Just before dawn the wolf rose and went to the font for another drink. As he lapped, the nearby door opened. The wolf quietly slipped behind the nearest pew. He watched as a carpenter entered carrying several tools, laid them near the altar, and went back out the door. In a minute, the door opened again and the carpenter propped it open with a large stone. He fetched more tools, brought them in, and laid them with the first ones. The carpenter went back outside and returned carrying several boards on the shoulder between his face and the wolf. As he carried them past the pew, the wolf slipped out the door.
Outside, the smell of burned meat was strong. The moon had already set, but here and there a soft glow from fireplaces or from the lamps of early risers seeped onto the streets. Keeping to the shadows the wolf worked his way around the church to the remains of the pyre, which was now only dying embers. The wolf circled the pyre, but could not find a way through the coals to the remains of the mayor without burning his feet.
A groan came from behind the wolf and he turned. Three men and a woman were lying together asleep on the cobblestones. They stank of wine. One of them belched and rolled onto his side.
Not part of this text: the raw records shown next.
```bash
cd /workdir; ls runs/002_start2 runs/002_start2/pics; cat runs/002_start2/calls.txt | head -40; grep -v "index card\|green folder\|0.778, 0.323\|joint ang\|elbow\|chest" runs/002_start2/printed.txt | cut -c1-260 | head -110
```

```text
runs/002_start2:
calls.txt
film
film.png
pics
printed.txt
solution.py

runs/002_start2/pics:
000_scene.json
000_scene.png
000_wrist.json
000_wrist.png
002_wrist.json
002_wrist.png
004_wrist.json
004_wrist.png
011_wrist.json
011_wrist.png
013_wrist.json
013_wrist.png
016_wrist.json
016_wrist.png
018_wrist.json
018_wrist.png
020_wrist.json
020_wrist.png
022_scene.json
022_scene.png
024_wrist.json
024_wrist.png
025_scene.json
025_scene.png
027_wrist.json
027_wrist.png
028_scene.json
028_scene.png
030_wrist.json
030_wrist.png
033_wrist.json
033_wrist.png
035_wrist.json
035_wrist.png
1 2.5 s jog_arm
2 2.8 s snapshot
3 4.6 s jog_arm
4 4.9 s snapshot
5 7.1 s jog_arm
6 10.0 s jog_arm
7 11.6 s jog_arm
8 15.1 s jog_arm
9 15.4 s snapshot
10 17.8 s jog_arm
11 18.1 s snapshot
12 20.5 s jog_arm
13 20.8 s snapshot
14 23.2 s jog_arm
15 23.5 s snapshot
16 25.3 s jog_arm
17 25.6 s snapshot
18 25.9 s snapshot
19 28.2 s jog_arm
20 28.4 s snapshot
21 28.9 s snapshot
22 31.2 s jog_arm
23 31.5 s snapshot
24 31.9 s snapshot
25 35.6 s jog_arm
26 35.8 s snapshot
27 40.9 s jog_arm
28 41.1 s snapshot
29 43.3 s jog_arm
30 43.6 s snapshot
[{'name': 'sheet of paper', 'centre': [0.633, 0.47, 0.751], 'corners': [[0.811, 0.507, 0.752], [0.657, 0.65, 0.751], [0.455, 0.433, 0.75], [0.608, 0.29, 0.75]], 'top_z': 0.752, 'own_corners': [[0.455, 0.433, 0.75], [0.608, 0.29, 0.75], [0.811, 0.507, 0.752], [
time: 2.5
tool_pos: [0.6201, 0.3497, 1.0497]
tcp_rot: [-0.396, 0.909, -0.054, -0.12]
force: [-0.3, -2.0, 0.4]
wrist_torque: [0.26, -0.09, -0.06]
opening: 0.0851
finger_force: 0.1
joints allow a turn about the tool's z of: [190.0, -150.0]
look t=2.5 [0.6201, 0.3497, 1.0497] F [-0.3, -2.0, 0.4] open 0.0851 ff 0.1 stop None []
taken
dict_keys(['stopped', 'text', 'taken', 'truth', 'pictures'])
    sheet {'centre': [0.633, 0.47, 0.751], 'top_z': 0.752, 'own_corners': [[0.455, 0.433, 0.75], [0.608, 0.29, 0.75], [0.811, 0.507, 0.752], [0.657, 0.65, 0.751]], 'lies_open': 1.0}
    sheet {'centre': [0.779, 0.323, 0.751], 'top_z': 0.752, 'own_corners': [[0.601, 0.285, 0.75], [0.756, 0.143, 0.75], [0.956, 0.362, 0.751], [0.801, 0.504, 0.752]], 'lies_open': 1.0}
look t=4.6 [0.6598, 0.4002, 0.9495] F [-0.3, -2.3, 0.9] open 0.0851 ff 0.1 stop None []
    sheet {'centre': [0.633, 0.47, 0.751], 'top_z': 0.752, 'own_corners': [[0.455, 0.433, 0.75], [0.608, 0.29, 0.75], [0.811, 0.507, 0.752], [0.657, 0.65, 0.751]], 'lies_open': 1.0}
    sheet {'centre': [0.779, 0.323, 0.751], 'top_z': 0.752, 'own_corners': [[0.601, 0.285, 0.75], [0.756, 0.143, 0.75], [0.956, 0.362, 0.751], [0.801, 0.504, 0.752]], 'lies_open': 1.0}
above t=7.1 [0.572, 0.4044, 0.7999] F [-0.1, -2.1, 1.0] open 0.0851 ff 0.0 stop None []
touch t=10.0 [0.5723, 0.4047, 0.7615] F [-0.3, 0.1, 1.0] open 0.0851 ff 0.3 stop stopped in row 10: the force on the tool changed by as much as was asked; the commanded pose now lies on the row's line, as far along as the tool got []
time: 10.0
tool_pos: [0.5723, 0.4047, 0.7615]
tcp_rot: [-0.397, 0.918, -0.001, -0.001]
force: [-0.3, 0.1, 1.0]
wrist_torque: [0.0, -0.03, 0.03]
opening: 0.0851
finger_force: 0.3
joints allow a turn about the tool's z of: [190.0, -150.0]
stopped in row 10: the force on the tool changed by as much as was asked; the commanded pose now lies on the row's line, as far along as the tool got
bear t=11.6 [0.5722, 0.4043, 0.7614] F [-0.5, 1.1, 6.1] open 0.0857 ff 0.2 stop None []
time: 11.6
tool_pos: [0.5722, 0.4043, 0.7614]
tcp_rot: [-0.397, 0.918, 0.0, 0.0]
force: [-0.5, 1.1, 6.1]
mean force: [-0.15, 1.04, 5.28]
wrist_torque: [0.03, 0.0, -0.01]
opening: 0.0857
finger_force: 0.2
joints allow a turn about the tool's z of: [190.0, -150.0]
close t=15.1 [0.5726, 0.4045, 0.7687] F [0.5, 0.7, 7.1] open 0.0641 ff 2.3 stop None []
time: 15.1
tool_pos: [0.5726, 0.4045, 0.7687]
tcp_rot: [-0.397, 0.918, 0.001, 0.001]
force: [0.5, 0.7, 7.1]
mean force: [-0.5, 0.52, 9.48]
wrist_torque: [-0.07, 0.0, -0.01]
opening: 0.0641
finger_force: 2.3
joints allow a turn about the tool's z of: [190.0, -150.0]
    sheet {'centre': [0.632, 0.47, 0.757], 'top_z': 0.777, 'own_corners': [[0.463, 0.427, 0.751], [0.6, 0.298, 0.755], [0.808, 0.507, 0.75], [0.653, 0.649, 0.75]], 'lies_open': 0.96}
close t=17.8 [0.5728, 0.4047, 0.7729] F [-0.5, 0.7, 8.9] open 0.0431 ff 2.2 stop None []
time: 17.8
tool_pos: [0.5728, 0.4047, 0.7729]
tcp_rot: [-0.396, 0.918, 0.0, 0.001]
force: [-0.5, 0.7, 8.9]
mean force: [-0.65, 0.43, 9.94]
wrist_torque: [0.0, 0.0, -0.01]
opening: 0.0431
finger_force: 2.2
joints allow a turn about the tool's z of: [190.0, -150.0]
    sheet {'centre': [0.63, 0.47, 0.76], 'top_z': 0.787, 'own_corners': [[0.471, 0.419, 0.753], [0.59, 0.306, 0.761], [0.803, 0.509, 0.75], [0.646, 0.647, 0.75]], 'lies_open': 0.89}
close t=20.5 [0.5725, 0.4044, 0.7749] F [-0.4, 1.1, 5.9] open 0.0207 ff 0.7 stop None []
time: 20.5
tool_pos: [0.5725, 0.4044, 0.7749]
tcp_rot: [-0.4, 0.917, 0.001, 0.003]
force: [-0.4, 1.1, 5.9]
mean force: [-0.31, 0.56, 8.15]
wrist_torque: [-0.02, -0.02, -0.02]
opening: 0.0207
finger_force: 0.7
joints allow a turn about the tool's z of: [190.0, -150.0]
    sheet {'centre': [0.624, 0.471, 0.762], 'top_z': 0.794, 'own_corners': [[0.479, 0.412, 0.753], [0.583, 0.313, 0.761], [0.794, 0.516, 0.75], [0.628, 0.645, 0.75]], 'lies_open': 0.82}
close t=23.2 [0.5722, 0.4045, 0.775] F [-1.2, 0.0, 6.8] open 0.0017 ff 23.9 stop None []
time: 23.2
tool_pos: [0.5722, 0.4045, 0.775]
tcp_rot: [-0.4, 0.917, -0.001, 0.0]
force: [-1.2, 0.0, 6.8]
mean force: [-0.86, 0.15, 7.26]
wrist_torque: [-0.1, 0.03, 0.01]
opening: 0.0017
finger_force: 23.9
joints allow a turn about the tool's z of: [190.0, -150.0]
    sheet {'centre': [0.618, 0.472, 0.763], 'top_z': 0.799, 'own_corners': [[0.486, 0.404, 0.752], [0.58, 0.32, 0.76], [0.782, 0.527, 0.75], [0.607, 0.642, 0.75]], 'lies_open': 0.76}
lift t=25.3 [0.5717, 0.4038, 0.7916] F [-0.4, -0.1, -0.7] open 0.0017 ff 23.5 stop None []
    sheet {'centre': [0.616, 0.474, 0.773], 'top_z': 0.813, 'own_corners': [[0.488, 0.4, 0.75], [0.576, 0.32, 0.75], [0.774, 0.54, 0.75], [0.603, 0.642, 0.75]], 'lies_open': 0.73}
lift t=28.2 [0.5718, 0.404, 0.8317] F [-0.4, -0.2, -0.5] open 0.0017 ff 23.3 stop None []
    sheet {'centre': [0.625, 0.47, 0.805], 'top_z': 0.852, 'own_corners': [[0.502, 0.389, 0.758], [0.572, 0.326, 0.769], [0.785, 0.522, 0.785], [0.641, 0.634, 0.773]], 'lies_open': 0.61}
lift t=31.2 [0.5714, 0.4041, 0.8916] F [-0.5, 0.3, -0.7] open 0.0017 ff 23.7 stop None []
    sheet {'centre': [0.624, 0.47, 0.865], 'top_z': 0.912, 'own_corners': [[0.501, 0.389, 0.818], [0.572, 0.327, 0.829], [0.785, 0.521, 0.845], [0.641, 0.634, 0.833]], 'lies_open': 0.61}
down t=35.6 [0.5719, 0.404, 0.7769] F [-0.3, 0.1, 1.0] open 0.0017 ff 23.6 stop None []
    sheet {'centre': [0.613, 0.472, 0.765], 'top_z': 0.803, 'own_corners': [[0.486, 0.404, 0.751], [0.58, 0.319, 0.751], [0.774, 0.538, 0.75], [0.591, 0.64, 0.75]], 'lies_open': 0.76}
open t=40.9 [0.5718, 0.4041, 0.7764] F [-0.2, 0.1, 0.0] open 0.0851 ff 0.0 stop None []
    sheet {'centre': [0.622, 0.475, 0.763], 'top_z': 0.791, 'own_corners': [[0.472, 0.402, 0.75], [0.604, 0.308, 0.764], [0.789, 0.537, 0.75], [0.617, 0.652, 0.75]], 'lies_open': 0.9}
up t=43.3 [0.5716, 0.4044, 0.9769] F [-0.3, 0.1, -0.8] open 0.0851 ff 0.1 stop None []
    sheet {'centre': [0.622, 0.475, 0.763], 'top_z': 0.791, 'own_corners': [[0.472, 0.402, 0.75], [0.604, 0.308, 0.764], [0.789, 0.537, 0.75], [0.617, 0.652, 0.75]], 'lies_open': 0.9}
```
The wolf watched for a few seconds and then plodded away. As he left the pyre, the wolf found several more groups of sleeping men and women, some groaning, some belching, some coughing, some snoring, but all stinking of wine.
The wolf picked his way through the streets staying in the shadows and being alert to the slightest sound, smell, and movement. Outside a building from which glowed several lamps, the wolf stopped to drink from a puddle. Just as he finished, the door in the building opened and Henri, Pierre, and three other men stumbled out yawning, stretching, and stinking of wine. The wolf slipped back into a dark corner and watched as they passed.
“Henri, has anyone found the mayor yet?” asked Pierre. “He wouldn’t want to miss something as important as a werewolf burning in his town.”
“No, no one has and I don’t think anyone is going to either.”
“Why is that?”
“Well, put yourself in the mayor’s position. If you were an important man like him, wouldn’t you be embarrassed if a werewolf assumed your shape? He was probably so ashamed that he slipped out of town when no one was looking.”
“He’s probably afraid too that we’ll think he’s in league with the devil, because the werewolf assumed his shape. Did he at least say good-bye to his wife and children?”
“No, I went to talk to her just after the burning and she said that the last time she saw him, he was going to the church to pray that God do something about the werewolves that have infested the area. The werewolf must have seen him on the way to church.”
“Well, it looks like God has started answering the mayor’s prayers already. You’re a very intelligent man, Henri. I wish we had a mayor as clever as you.”
“Yes,” said the rest of the group patting Henri on the back, “absolutely, we need a mayor like you.”
As the group turned a corner, the wolf came out of the shadows, sniffed the air, and walked the opposite way down the street as first light began to show the silhouette of the forest’s edge a short distance ahead.